I work from Tuesday to Saturday, and those days include two nights of classes that last until 9 p.m.
Otherwise, I work until 7 p.m., and try to have a life afterwards, meaning dinner and catch-up with friends, or having some time for myself for some peace and reflection.
I spend time on a patio looking at the lights of the city, and other nights on campus, chatting away with my classmates who have become my new friends.
My Sundays become “Study Sundays”, the day I lock myself up in my room to finish all my homework. To save time, I’ve also developed a horrible habit – McDonald’s delivery, the convenience of not having to leave my flat for lunch or dinner.
Then comes “HKU Monday”.
I usually do all miscellaneous tasks such as doctor’s appointment, banking and buying supplies on this day or attend interesting lectures on campus. Then my night ends with a class that runs from 6 p.m. to 9 p.m.
I seem to have my life under control. Everything seems to be quite organized, or so I thought.
But as I reflect on my sleeping schedule, my stress level and my body signals, I can’t help but face the reality. The truth is I’m burning out.
Going for a master’s degree is no joke. I’m doing something really great, something much bigger than myself, and I’m paying a lot for it. Financially, physically and emotionally.

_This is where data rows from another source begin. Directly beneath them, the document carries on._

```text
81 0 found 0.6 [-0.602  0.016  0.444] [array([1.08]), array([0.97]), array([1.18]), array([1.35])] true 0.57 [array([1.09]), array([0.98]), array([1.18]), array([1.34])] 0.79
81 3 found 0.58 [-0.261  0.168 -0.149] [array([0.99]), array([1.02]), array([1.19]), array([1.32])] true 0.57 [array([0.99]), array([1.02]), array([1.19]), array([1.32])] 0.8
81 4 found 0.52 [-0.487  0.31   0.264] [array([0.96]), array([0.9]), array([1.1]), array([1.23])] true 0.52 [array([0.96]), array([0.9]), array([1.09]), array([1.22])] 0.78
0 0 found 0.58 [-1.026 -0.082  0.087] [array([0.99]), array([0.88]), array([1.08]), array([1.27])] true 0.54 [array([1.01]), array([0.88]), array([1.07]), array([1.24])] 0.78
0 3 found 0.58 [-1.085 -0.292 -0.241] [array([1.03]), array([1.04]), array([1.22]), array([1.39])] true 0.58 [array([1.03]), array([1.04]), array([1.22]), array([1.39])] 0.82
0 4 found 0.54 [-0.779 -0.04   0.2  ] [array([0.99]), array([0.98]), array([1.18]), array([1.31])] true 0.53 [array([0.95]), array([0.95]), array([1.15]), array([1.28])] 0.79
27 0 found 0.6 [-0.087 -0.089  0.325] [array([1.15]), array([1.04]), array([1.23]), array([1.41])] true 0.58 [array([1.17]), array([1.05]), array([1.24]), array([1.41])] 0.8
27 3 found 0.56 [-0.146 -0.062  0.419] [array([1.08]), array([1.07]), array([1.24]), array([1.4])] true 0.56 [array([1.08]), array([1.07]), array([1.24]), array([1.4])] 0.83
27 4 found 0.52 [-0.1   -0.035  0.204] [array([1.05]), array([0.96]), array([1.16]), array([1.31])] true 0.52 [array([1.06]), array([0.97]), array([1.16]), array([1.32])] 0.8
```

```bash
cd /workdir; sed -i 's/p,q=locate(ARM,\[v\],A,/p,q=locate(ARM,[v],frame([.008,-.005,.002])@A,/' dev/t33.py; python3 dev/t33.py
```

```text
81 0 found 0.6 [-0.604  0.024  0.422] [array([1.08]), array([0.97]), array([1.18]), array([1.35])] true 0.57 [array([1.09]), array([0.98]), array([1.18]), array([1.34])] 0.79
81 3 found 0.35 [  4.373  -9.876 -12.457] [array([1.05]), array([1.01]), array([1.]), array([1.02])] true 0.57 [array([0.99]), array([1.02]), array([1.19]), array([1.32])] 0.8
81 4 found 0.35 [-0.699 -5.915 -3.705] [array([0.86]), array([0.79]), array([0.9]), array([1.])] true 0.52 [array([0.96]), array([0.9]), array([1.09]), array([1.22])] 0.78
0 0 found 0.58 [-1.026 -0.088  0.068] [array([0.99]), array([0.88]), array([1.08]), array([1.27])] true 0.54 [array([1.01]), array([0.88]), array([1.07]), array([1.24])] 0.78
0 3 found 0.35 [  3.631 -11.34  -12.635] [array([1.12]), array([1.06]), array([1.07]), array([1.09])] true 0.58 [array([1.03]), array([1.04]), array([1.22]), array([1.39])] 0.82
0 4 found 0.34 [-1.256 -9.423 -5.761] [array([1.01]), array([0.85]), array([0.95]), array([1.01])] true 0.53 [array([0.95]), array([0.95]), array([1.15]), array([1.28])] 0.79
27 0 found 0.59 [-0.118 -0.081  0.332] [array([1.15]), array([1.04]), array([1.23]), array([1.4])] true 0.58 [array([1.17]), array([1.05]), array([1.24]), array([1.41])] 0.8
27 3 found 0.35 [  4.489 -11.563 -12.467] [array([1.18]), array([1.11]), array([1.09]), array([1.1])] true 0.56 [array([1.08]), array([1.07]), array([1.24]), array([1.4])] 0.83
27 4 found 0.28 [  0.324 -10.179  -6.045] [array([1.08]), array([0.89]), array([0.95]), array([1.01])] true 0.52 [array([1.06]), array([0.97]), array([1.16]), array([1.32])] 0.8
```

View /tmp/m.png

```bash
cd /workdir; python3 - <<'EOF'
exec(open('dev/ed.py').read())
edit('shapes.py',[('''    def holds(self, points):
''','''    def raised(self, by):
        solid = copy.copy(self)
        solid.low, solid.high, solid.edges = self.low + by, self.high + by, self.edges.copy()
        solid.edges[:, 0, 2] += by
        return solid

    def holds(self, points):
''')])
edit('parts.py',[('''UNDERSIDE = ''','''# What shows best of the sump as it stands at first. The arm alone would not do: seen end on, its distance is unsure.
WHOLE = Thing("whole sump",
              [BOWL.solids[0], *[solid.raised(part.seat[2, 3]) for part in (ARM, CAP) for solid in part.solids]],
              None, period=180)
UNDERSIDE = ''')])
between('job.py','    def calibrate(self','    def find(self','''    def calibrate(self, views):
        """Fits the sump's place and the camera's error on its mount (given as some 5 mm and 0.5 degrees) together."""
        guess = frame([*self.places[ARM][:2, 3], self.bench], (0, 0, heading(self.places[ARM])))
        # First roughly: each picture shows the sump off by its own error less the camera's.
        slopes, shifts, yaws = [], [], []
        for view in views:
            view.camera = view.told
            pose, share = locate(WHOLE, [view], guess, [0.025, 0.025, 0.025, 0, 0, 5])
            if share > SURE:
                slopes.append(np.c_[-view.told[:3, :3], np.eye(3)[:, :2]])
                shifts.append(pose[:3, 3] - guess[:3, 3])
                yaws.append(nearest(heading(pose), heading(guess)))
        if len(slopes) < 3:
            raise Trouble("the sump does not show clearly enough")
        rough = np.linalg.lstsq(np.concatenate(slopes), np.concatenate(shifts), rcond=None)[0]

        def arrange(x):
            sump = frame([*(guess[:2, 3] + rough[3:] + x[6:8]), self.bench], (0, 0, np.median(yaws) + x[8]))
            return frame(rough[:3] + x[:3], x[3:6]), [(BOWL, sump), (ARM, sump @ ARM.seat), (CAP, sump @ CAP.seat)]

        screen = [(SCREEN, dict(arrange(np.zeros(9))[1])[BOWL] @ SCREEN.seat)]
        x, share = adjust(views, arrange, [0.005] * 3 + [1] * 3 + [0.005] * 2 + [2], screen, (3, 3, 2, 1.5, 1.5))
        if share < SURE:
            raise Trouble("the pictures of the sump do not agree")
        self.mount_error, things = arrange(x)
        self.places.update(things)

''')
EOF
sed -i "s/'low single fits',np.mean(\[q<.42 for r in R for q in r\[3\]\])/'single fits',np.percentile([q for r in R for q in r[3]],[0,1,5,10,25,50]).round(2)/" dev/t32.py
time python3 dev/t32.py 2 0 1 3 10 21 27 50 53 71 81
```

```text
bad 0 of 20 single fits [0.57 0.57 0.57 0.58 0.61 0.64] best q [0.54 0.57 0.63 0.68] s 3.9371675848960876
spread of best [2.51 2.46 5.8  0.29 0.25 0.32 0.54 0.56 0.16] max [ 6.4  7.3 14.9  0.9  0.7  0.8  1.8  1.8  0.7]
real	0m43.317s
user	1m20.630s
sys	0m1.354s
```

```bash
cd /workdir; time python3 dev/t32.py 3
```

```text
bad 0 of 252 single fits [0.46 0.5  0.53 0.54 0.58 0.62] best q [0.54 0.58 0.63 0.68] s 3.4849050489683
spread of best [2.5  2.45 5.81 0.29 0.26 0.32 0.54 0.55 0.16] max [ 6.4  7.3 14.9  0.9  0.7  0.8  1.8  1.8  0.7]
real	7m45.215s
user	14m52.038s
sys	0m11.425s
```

Without realizing it, I’ve sucked myself into the typical Hong Kong lifestyle.
I want to do more than what my body is capable of. How did I get myself in this mess?
This part-time master’s program takes two years, and it’s been a very deep learning curve for me. I was falling into a deep black hole without even realizing the consequences of how it can destroy me.
After a year of full-time work, I called it quits and found work that better matched the hours and lifestyle I needed for school. I taught myself to re-adjust. I told myself that it is okay and found a new way to balance my life.
It was scary to see myself falling apart, to suffer from a work burnout that took a toll on my health and well-being but I’m finally changing the rules of the game.
Life is tricky but we need to look back and reflect and make the necessary changes.
I’m glad I did. Doing my master’s in Hong Kong was the best decision I’ve ever made and I don’t regret any of it.